Di seguito l’elenco degli atleti intervistati e a scorrere tutte le interviste di giornata.

Carlos Edriel Yulo (Filippine)Intervista di Anna Maria Palaia

Ciao Carlos! Una domanda di rito: com’è essere di nuovo in Giappone dopo le Olimpiadi?

Beh, posso tranquillamente ammettere di aver perso alle Olimpiadi. Ho sognato quella gara, ma alla fine non sono riuscito a entrare in finale al corpo libero e a prendere la medaglia al volteggio. Questo mi ha buttato giù, ho pianto molto, addirittura! Essere qui per me è un riscatto, spero di riuscire a fare il mio e portare a casa ciò per cui ho lavorato tanto.

Hai cambiato qualcosa nei tuoi esercizi rispetto alla gara di Tokyo?

Sì e no. Gli esercizi sono gli stessi, ma ho cambiato il mio metodo di allenamento, che prima non era dei migliori. Oggi mi sono concentrato molto su corpo libero, parallele pari e volteggio. Sono entrato anche nella finale All-Around, nonostante io abbia avuto qualche difficoltà alla sbarra, ma il mio obiettivo principale è focalizzarmi su quei tre attrezzi.
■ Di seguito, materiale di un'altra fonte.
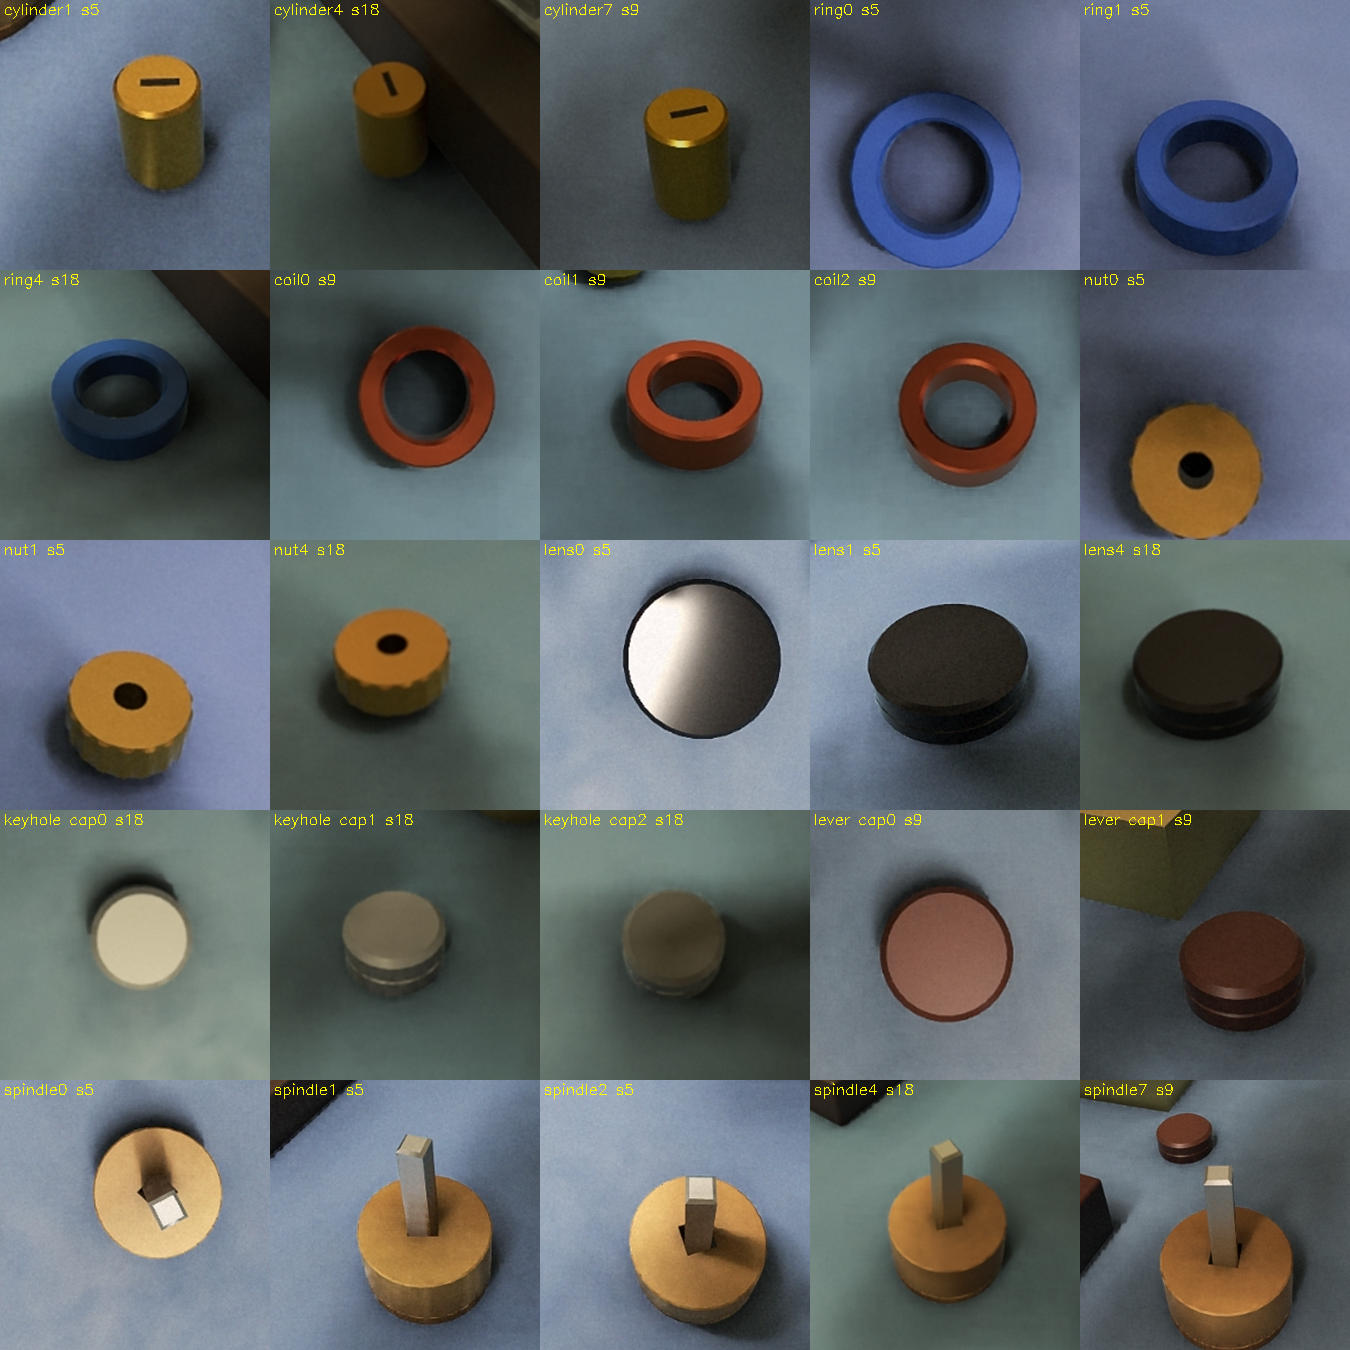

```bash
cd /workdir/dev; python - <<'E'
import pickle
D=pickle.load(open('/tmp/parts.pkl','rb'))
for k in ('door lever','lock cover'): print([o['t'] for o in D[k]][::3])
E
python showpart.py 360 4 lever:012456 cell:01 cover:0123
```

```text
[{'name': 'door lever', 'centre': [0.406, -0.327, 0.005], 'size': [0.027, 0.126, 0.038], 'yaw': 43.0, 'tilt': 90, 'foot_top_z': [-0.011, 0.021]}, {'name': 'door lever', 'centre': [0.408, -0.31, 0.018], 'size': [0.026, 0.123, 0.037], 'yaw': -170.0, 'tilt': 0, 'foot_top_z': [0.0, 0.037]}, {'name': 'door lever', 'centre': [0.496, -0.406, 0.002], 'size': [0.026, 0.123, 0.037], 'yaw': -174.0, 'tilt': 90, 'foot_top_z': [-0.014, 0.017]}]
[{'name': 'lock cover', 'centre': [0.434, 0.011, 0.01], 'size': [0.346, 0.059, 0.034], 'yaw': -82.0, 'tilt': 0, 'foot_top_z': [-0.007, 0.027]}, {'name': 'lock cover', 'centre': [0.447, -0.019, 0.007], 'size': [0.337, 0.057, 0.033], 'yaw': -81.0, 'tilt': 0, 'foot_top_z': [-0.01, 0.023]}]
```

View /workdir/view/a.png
Cosa ti aspetti dalle finali?

Ho la possibilità di andare a medaglia su tre attrezzi, ma quella a cui tengo di più è la finale al corpo libero. Voglio riscattare quello che è successo alle Olimpiadi, è davvero importante per me farlo e mi impegnerò con tutto me stesso per riuscirci. E al volteggio è lo stesso. Alle scorse Olimpiadi sono arrivato a un passo dal podio in finale e questa volta farò del mio meglio per prenderla, quella medaglia.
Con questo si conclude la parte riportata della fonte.